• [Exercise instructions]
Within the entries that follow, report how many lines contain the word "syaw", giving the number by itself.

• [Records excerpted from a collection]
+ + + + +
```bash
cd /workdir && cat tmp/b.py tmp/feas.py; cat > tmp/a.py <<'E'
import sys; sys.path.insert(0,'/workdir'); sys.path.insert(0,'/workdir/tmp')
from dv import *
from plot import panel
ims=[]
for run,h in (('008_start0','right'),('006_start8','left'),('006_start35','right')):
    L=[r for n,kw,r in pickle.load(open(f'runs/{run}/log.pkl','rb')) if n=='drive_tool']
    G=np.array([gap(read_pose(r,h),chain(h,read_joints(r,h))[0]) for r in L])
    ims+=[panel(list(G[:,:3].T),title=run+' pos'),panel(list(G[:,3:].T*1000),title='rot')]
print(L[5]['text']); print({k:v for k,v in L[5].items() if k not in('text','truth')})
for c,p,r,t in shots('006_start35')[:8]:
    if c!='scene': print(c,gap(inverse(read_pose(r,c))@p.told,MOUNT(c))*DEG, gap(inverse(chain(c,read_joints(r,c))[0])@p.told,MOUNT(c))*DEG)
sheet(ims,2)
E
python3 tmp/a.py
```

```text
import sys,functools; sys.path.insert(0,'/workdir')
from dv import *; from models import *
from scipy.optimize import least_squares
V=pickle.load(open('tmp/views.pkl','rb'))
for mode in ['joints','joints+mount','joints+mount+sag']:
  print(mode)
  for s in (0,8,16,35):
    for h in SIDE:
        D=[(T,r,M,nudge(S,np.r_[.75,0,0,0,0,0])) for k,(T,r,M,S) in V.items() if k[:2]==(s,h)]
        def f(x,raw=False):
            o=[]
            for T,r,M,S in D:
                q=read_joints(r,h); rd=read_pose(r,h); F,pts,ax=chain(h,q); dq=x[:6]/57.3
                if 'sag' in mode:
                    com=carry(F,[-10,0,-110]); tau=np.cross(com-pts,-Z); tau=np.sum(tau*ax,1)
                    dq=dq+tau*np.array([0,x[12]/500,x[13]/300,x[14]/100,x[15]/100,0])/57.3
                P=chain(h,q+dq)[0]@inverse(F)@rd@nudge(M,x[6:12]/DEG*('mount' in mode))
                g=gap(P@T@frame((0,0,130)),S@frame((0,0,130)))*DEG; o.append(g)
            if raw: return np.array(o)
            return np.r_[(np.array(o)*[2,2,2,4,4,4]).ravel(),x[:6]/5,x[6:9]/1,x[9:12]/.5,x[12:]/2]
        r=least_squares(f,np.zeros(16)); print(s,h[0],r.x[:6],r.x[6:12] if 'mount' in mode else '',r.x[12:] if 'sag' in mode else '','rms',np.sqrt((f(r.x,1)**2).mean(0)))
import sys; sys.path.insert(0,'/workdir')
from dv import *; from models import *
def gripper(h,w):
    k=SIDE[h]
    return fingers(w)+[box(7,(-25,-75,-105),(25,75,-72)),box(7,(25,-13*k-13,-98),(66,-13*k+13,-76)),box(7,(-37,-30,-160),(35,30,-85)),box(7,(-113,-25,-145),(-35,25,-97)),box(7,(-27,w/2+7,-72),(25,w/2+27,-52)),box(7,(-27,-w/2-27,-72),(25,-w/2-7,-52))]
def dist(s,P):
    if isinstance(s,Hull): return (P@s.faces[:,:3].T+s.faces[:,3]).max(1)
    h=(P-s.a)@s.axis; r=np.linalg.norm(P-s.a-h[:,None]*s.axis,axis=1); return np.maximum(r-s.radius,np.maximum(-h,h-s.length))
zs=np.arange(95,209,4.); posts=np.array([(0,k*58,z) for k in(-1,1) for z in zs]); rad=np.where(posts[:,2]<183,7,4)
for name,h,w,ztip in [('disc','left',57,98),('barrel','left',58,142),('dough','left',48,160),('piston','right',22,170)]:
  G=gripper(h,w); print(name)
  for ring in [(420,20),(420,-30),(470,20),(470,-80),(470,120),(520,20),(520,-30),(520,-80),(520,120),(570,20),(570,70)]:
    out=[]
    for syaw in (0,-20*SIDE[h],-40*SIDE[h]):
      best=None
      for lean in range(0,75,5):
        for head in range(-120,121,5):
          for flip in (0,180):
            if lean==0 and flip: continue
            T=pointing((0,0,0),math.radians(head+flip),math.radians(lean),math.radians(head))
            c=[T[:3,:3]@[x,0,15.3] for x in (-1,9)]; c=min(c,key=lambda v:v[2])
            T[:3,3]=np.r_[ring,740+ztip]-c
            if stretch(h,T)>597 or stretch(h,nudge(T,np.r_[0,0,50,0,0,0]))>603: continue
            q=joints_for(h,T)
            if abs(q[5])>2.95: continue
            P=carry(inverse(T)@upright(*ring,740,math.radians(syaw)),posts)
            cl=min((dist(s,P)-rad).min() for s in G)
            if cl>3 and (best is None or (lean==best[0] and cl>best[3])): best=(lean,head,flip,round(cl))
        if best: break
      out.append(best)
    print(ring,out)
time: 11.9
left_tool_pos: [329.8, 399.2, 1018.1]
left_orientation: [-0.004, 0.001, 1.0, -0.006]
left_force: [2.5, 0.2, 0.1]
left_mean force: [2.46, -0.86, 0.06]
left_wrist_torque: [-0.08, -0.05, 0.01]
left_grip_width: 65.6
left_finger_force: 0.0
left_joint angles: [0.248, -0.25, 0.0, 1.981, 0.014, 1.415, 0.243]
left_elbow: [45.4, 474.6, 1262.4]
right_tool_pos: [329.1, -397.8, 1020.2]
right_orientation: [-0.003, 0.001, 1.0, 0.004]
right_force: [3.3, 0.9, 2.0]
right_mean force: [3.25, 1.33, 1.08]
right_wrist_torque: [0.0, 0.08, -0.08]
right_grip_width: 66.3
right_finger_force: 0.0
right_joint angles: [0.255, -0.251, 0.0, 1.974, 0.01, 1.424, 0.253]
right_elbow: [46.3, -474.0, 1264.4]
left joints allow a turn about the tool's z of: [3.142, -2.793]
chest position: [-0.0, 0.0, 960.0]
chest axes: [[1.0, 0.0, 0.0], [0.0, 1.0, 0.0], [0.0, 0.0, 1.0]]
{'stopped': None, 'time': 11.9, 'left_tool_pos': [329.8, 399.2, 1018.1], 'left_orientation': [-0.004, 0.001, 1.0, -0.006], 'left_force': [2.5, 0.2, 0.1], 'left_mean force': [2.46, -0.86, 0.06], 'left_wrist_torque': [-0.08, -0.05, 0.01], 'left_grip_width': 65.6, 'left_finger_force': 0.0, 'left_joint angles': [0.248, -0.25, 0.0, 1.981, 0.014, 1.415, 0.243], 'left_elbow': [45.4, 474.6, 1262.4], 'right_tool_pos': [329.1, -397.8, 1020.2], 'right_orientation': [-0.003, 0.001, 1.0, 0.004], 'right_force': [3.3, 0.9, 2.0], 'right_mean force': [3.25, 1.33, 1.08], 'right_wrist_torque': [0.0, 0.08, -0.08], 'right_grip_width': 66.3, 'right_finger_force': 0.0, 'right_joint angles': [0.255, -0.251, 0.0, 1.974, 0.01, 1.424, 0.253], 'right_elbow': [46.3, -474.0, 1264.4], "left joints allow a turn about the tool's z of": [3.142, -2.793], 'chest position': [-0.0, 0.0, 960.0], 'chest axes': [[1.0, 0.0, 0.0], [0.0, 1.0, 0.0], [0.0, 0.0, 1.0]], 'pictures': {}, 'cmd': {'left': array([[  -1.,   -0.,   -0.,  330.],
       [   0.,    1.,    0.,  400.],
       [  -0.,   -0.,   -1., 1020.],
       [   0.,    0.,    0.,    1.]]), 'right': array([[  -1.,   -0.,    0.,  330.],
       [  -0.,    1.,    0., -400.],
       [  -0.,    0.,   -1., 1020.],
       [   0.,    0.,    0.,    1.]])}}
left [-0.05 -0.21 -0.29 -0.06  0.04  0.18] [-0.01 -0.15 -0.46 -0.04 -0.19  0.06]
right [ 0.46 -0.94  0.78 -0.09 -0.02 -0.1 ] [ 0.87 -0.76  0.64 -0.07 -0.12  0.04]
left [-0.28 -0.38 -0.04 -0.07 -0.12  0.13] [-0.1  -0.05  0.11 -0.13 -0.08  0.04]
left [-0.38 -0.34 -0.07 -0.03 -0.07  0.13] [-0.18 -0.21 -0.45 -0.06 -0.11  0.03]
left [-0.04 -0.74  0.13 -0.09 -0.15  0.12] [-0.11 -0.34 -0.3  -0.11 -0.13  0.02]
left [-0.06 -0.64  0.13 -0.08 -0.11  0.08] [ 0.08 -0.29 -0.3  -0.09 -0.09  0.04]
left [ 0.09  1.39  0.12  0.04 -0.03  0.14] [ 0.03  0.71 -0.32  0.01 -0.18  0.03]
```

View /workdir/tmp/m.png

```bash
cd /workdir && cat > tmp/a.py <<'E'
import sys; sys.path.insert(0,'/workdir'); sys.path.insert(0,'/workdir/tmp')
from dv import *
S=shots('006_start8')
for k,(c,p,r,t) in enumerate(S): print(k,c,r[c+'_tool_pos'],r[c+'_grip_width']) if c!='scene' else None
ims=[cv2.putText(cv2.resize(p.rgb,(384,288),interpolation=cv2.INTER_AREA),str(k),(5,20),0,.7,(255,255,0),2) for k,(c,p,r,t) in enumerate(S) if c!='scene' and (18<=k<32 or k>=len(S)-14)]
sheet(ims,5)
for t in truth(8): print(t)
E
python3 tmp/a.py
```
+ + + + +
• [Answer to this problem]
2